Hannah shook her head. ‘I’m just trying to get an idea of what might have happened before I break the news to the ACC that the dead woman called us twice before she died.’

‘On the day of the awards dinner?’

‘Mmmm. Not ideal timing.’

‘Rather you than me, ma’am.’ Maggie was no fan of the ACC.

‘You said it.’

‘I can put out feelers if you like. In the farming world, everybody knows everybody else. You say this farm belongs to a man called Hinds? I bet my dad has come across him.’

‘Would you mind having a word? It’s not our case, but I’d like to learn more about Orla’s background. In particular, any feedback on this story about the brother who disappeared twenty years ago.’

‘Will do.’ Maggie nodded. ‘So the farmer lost both his children?’

‘Yes.’ Hannah could not comprehend what it must be like to have both your kids die young. ‘Unlucky man, Michael Hinds.’

Gaby Malcolm, in the PSD, was one of Hannah’s favourite people in the Cumbria Constabulary.
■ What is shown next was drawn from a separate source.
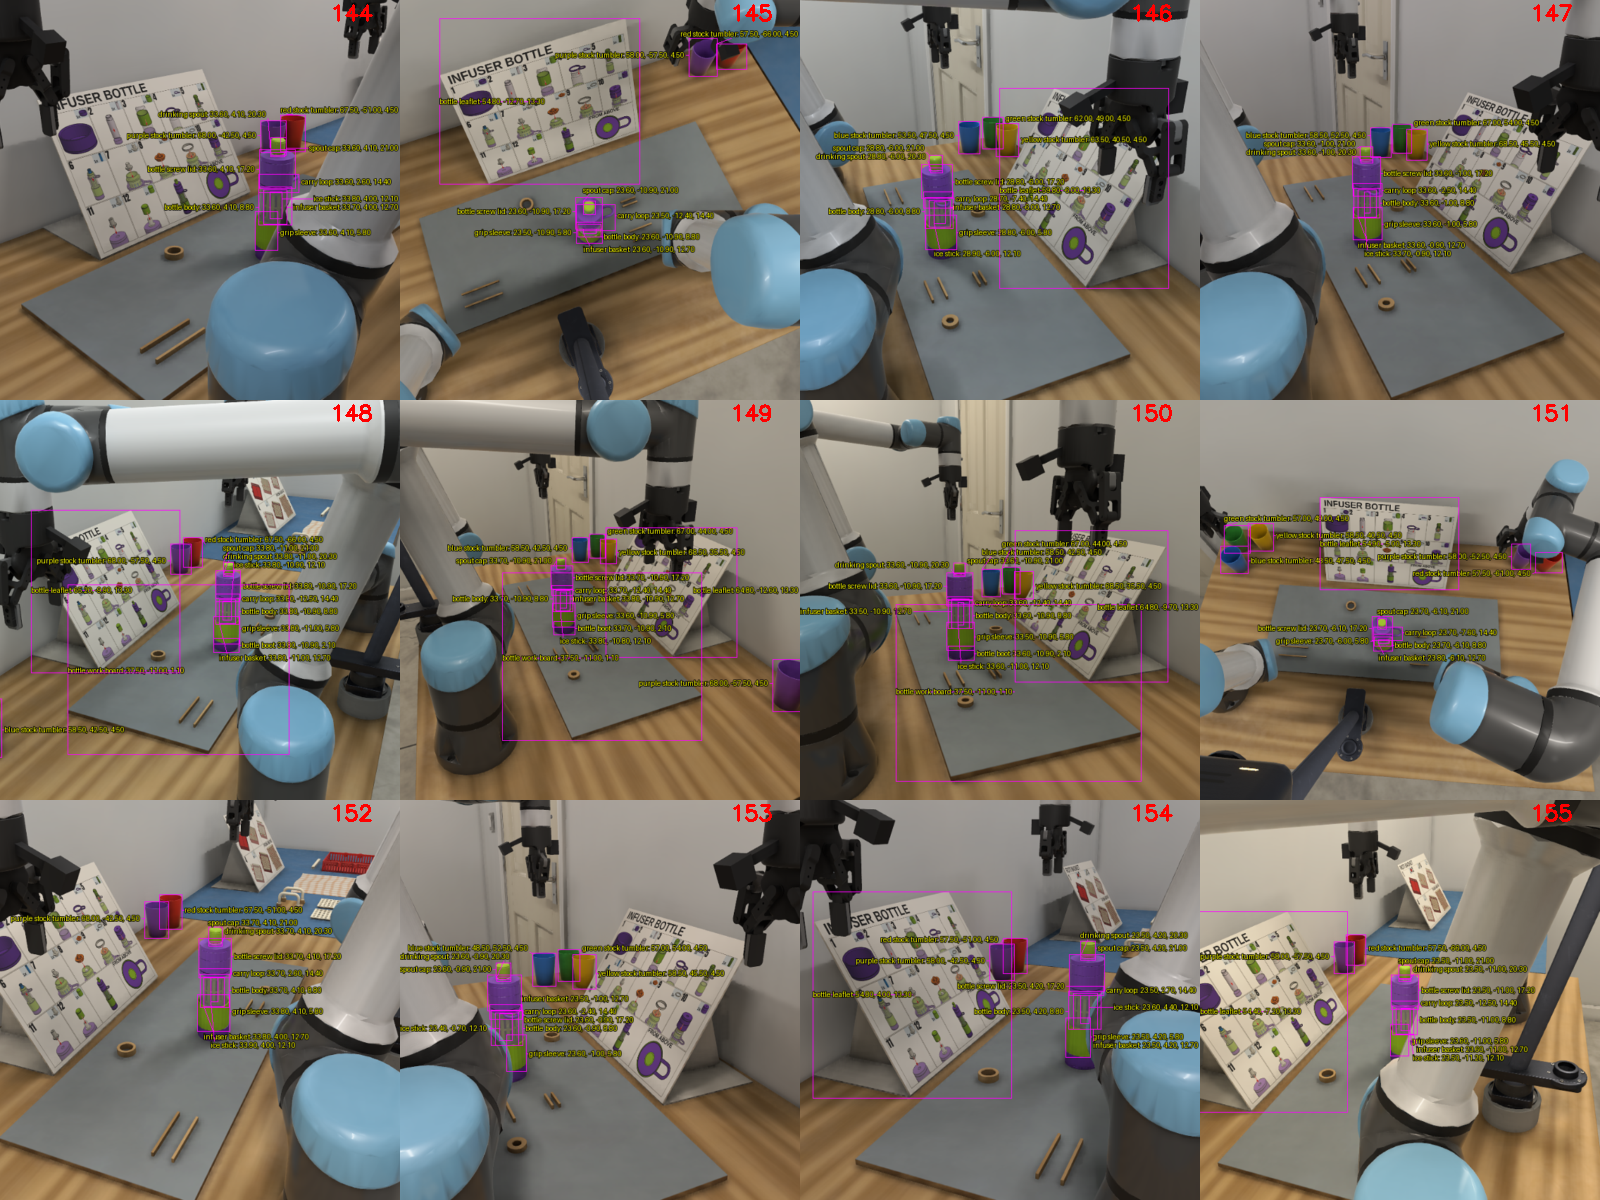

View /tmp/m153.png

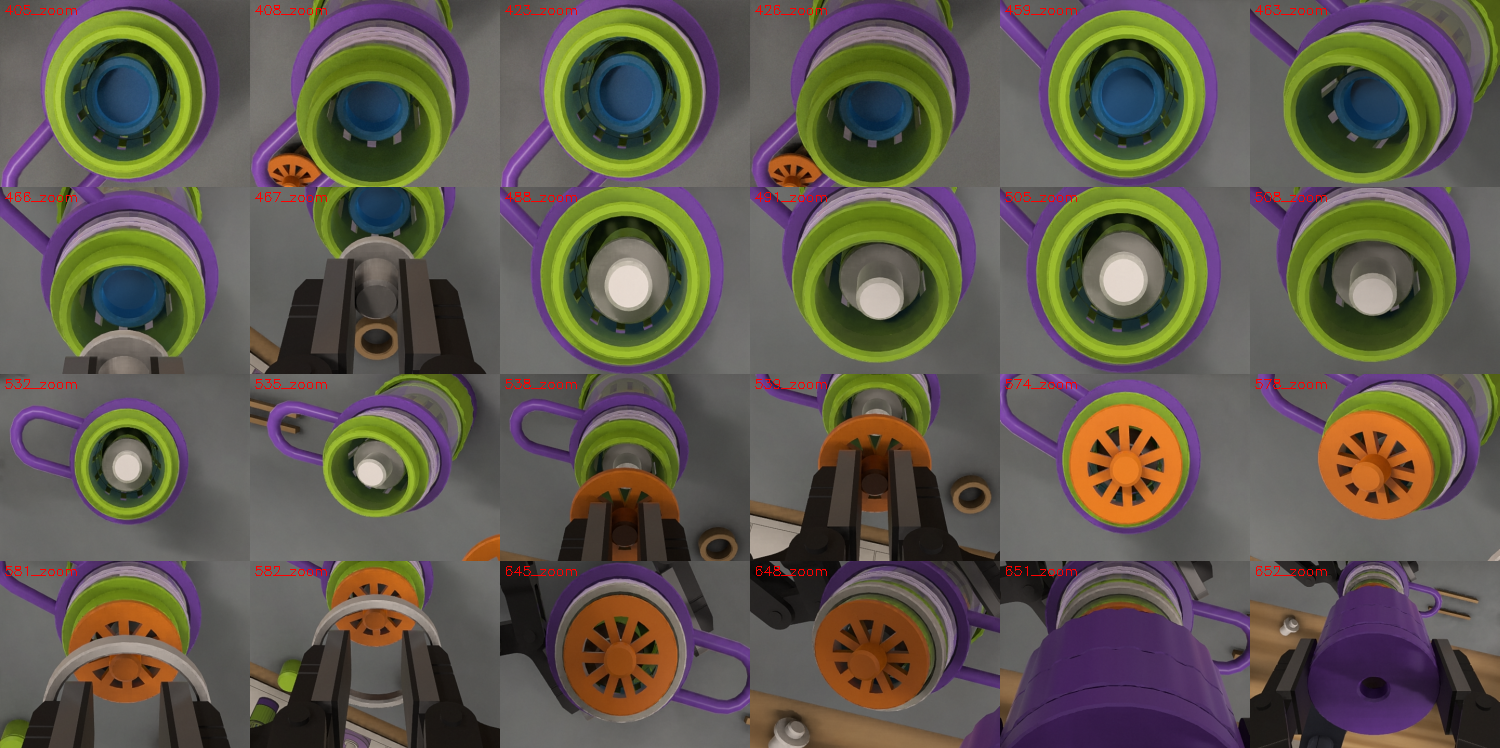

The keepers of the force’s conscience were never likely winners of any popularity contest, but nobody could dislike this small birdlike woman from Bermuda. Her manner was so calm that ten minutes in her company felt as soothing as a session with a skilled hypnotherapist.

‘I’ll talk to the IPCC, but there’s really no need for Linz Waller to get her knickers in a twist,’ Gaby paused. ‘Or you, come to that. Ten to one, they won’t want to get involved. You know the drill. As long as nothing improper seems to have occurred, and there’s no hint of the force sweeping the crap under the carpet, they will pass it back and tell us to decide what to do for ourselves. I doubt there will be a need for a local investigation, so we can make a short report to stick in a file, and everything will be sorted.’

‘And if they insist on a local investigation?’

‘Whatever happened to looking on the bright side, Hannah?’ Gaby smiled. ‘Look, you’ve acted immediately, and from the tapes of the two conversations, there’s nothing much more that could have been done. The woman was obviously drunk. There’s no way the IPCC will want to investigate themselves, that’s only if the shit really hits the fan with a bang. Local enquiry? I’d be very surprised.’